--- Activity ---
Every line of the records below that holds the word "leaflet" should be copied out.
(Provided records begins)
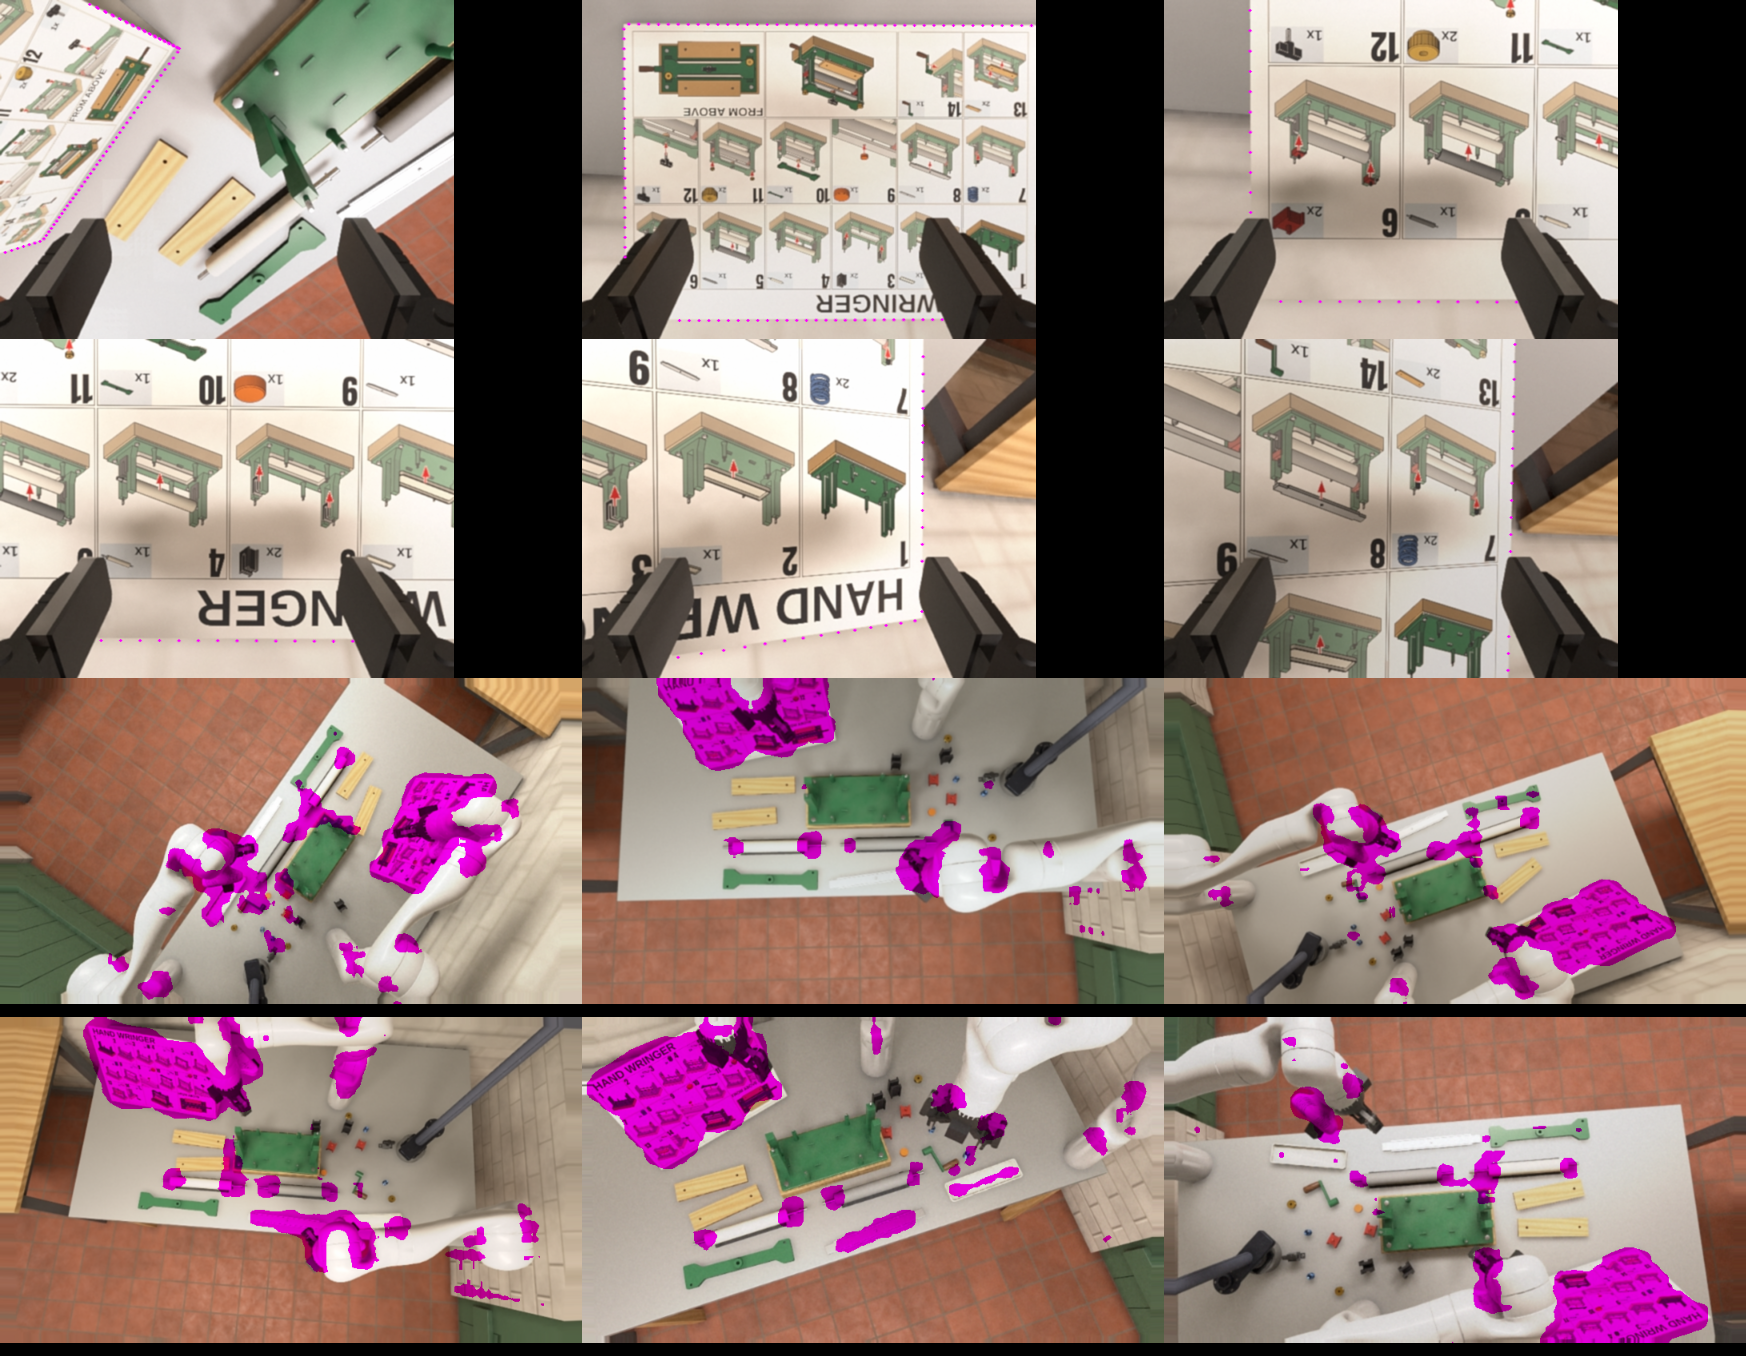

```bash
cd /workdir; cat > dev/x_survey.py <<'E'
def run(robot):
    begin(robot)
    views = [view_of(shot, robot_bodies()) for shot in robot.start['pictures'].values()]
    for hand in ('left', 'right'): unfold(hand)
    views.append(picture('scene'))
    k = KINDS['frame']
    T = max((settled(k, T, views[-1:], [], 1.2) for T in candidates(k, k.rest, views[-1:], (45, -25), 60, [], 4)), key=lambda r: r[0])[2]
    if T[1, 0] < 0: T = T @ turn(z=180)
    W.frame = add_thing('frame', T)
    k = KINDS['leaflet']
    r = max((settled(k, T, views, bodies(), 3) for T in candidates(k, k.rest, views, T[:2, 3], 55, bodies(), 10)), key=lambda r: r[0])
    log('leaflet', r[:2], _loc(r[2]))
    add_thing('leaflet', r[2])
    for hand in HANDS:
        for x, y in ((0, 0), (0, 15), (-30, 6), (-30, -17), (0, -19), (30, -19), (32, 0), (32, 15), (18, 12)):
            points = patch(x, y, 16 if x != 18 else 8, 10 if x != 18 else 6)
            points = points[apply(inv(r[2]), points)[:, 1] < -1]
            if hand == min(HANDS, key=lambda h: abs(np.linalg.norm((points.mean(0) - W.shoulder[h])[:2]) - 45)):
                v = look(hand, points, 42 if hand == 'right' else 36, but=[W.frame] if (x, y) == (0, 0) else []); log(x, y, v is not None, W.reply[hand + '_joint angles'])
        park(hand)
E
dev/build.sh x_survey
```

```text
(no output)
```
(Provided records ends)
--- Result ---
    k = KINDS['leaflet']
    log('leaflet', r[:2], _loc(r[2]))
    add_thing('leaflet', r[2])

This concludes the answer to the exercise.